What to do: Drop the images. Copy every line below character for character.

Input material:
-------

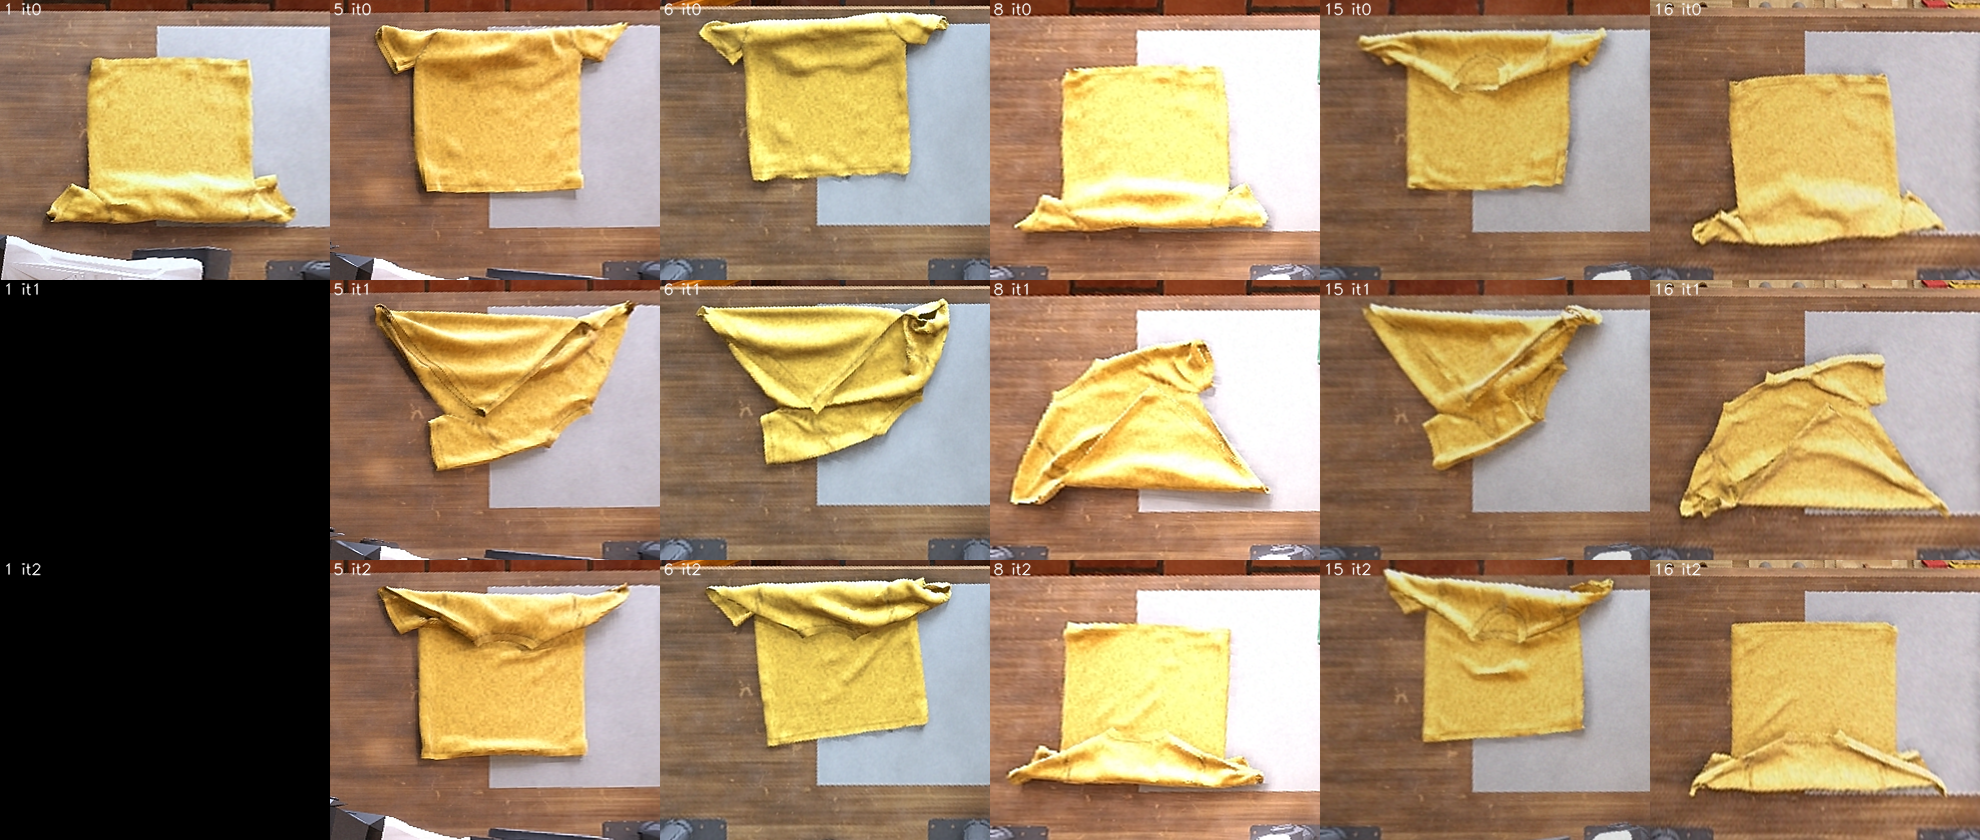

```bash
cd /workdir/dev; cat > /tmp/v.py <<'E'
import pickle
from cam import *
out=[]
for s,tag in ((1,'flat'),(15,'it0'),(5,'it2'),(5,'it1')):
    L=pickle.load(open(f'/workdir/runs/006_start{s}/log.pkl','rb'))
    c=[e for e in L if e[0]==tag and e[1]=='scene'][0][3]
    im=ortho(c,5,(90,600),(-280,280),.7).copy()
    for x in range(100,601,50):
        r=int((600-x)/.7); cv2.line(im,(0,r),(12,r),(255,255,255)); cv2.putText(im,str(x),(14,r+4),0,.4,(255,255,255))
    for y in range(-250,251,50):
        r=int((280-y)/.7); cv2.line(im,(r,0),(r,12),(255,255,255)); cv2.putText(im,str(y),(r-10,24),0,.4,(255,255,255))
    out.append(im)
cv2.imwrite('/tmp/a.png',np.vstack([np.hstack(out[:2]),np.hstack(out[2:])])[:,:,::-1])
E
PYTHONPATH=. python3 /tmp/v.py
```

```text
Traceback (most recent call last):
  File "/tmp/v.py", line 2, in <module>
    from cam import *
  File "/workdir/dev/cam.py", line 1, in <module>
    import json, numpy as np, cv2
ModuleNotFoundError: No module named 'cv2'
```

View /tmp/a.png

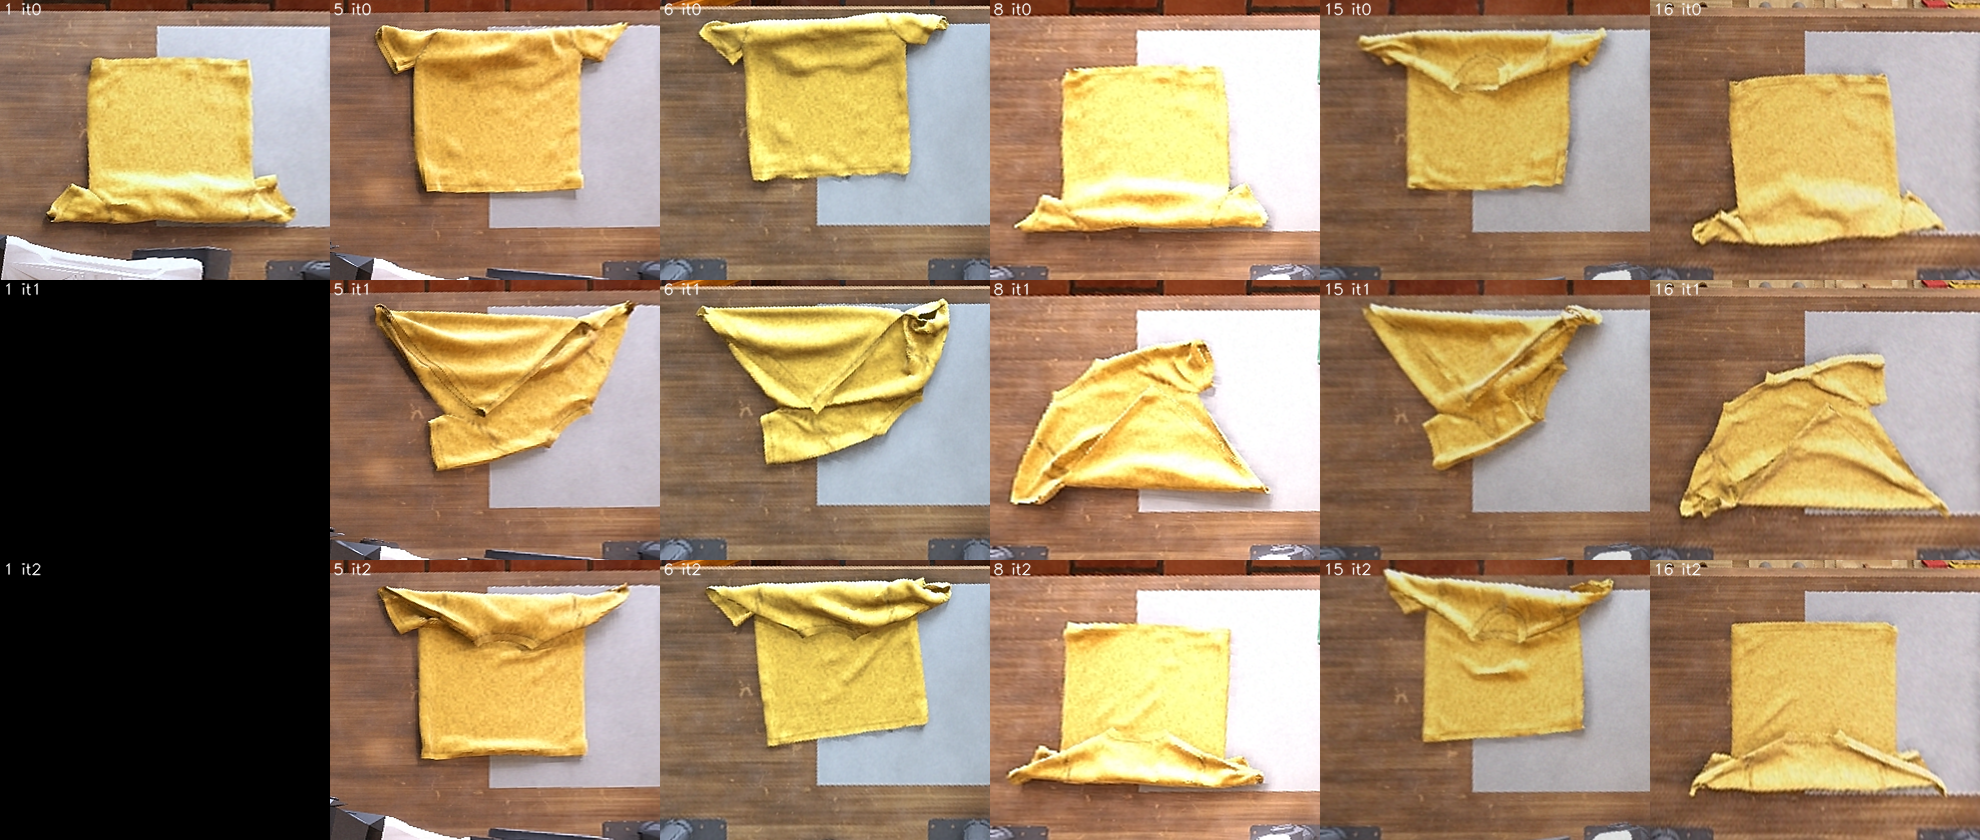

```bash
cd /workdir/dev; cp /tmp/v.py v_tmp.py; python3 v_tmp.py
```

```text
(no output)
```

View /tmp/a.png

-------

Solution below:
```bash
cd /workdir/dev; cat > /tmp/v.py <<'E'
import pickle
from cam import *
out=[]
for s,tag in ((1,'flat'),(15,'it0'),(5,'it2'),(5,'it1')):
    L=pickle.load(open(f'/workdir/runs/006_start{s}/log.pkl','rb'))
    c=[e for e in L if e[0]==tag and e[1]=='scene'][0][3]
    im=ortho(c,5,(90,600),(-280,280),.7).copy()
    for x in range(100,601,50):
        r=int((600-x)/.7); cv2.line(im,(0,r),(12,r),(255,255,255)); cv2.putText(im,str(x),(14,r+4),0,.4,(255,255,255))
    for y in range(-250,251,50):
        r=int((280-y)/.7); cv2.line(im,(r,0),(r,12),(255,255,255)); cv2.putText(im,str(y),(r-10,24),0,.4,(255,255,255))
    out.append(im)
cv2.imwrite('/tmp/a.png',np.vstack([np.hstack(out[:2]),np.hstack(out[2:])])[:,:,::-1])
E
PYTHONPATH=. python3 /tmp/v.py
```

```text
Traceback (most recent call last):
  File "/tmp/v.py", line 2, in <module>
    from cam import *
  File "/workdir/dev/cam.py", line 1, in <module>
    import json, numpy as np, cv2
ModuleNotFoundError: No module named 'cv2'
```

View /tmp/a.png


```bash
cd /workdir/dev; cp /tmp/v.py v_tmp.py; python3 v_tmp.py
```

```text
(no output)
```

View /tmp/a.png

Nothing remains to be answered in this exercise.